In 1975, the legendary music manager Shep Gordon was invited to meet – and potentially sign – a promising young R & B singer named Teddy Pendergrass in a hotel room in Philadelphia. When he got there, he saw a long line of rival managers stretching out the door, and his heart sank. A cattle call. When it was his turn, he went in and said to Pendergrass that there was no system for differentiating between a bunch of identical Jewish managers, so he had a proposition. He said that it was a manager’s job to always be standing at the end of a long night, so he could ensure that the artist was safely put to bed. He suggested that they spend a weekend partying in New York, and if Gordon could outlast Pendergrass, he was the right manager for him. So off they went, and after a wild couple of nights, the singer eventually fell asleep, Gordon still standing, and he hired him the next day.

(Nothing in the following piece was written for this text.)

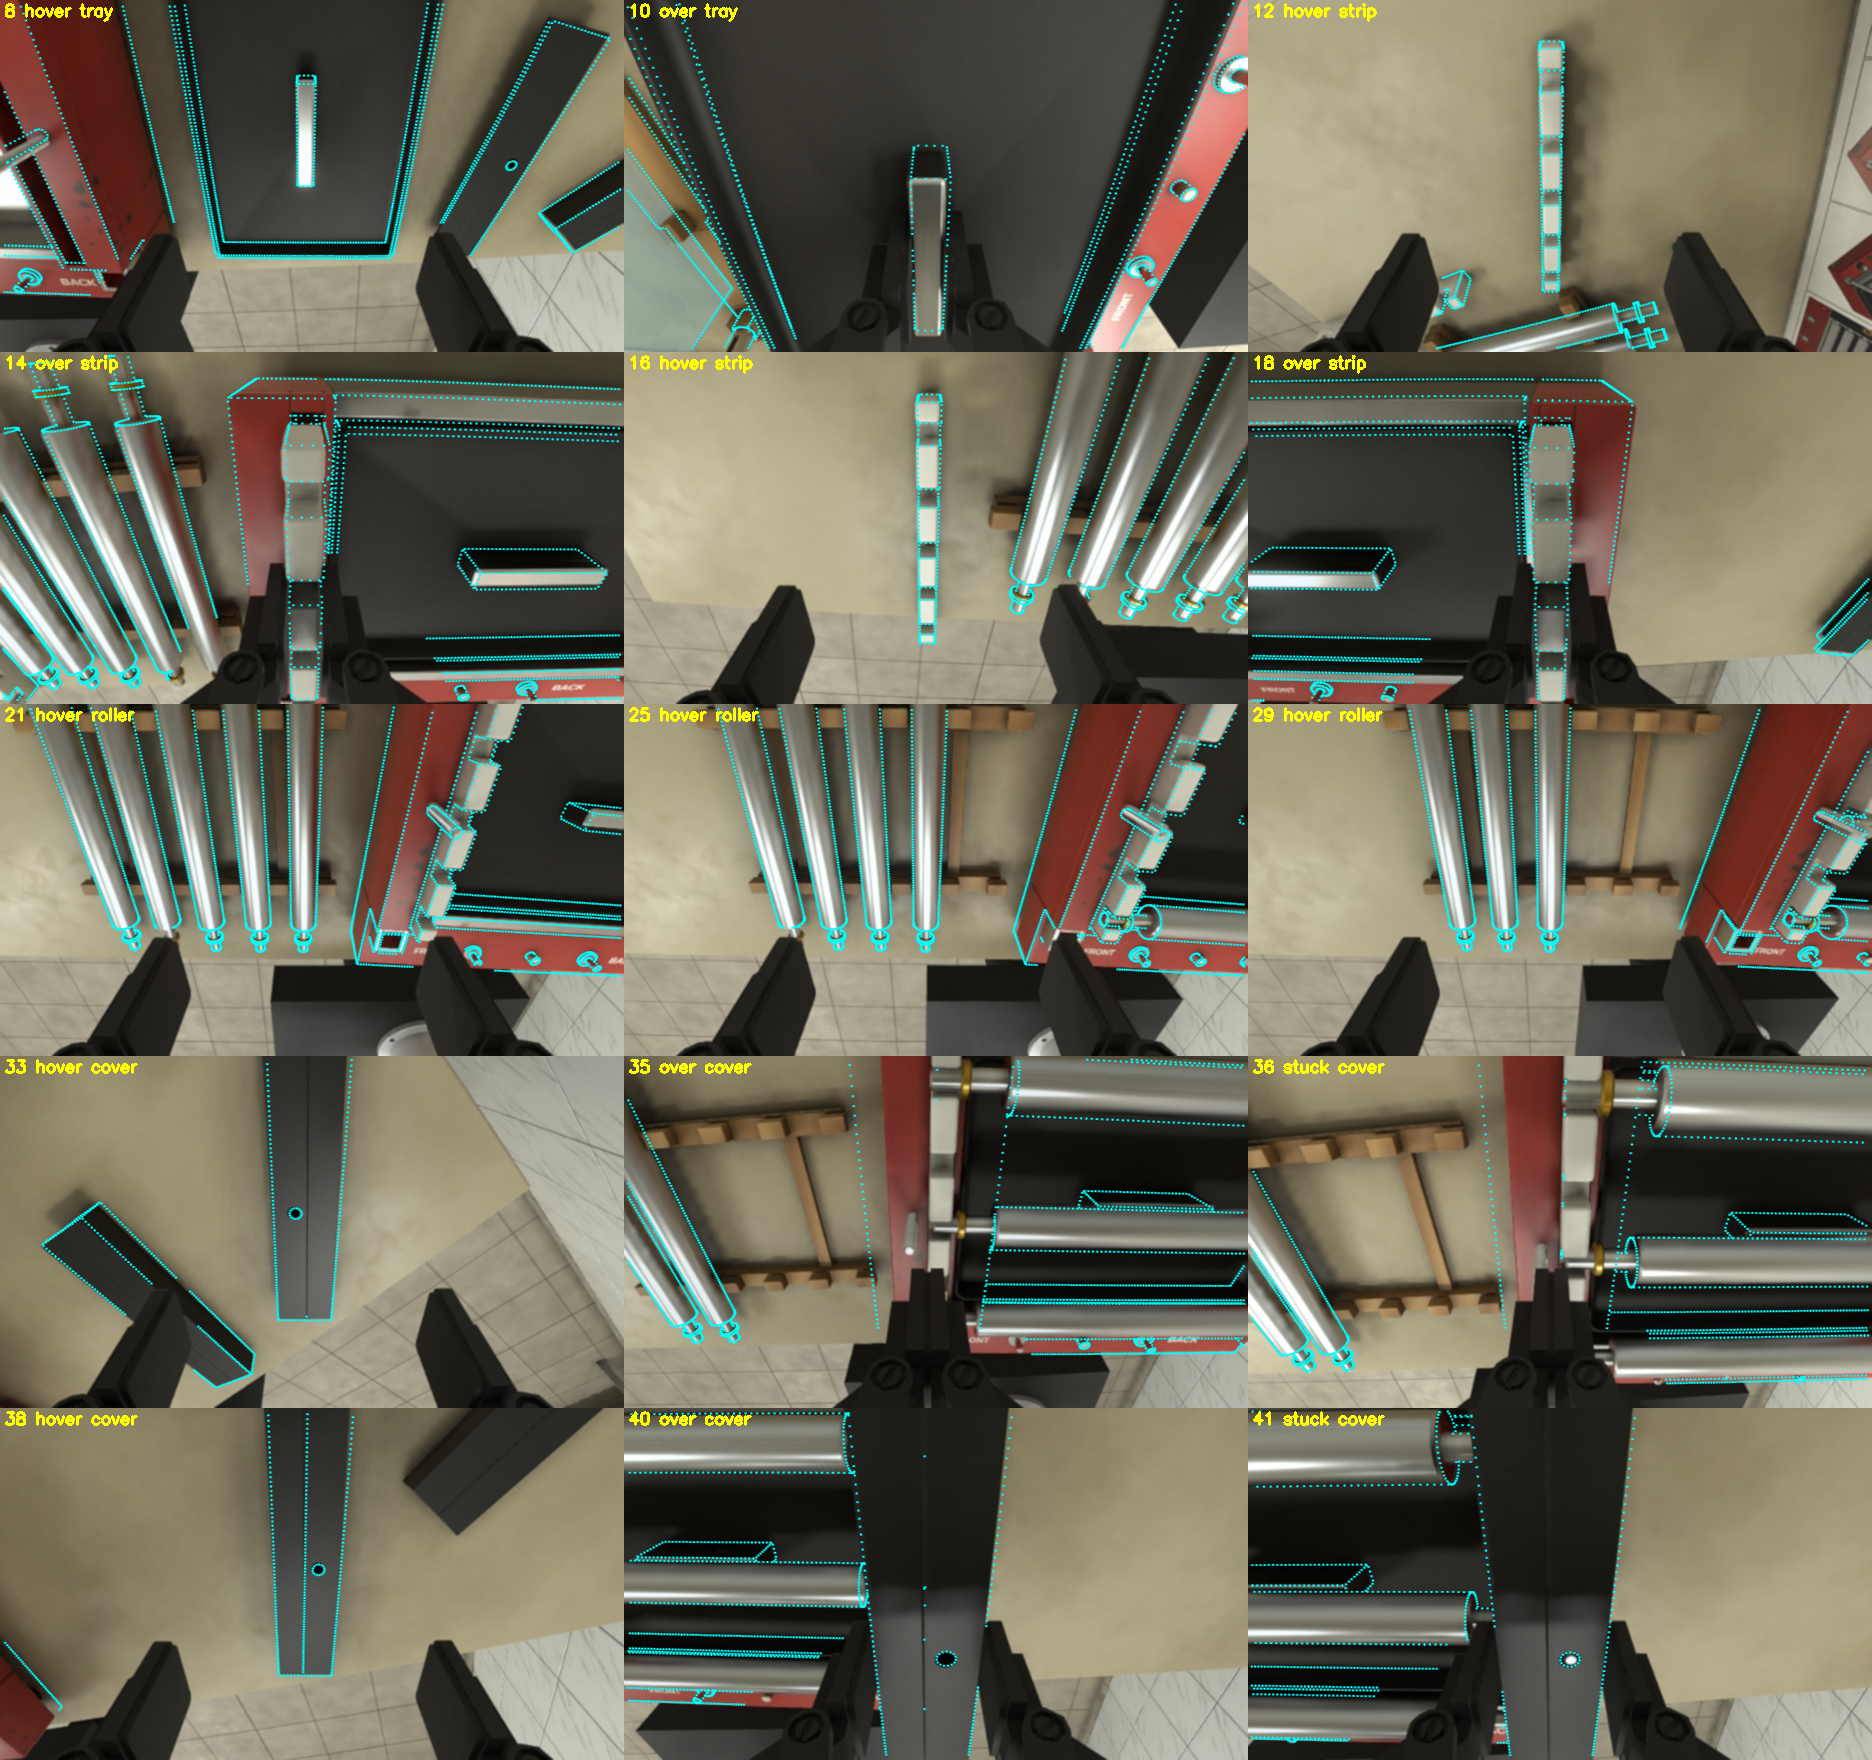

We all have to deal with competition, we all know that sometimes you win and sometimes you lose. It’s part of life, it’s part of business. Most companies try to have some sort of unique selling proposition, a way that they do business or a type of product or service that they offer which makes them stand out from the crowd. In highly competitive markets, your brand or your corporate identity is often all the edge you have. Nuance is important, but it’s lost on most people.

On a personal level, however, there is the related issue of your own professional identity. What sets you apart? We are not necessarily thinking about entry levels, where similarly credentialed applicants all armed with the same qualification and similar types of experience, fight it out for coveted first jobs. As you progress in your career and assume a leadership role in your organization, we feel it’s vital to consider how you sell yourself to both internal and external competitors. This does not simply mean that you perform your job better than anyone else (though that might be a part of it); it means that you look at what particular areas of the business you can claim as expertise, or what skills or experience you bring to the table that no one else does.

The whole point of this exercise is to think of something simple and distinct and develop it. It is not enough to make your USP (unique selling proposition) the fact that you went to Harvard Business School, or that you specialize in M & A, or whatever. It could be that you spent your childhood living in different countries and you have a particular understanding of global business; or conversely, that you understand the local market better than anyone else because you’ve been working in it for twenty years. Maybe it’s less specific than that: a sense of purpose, or a way of doing business or communicating, an attitude. Maybe you’re the best listener in the business, or the most open-minded, or patient, or efficient. So identify what makes you special in your professional life and use it to make yourself stand out from the crowd.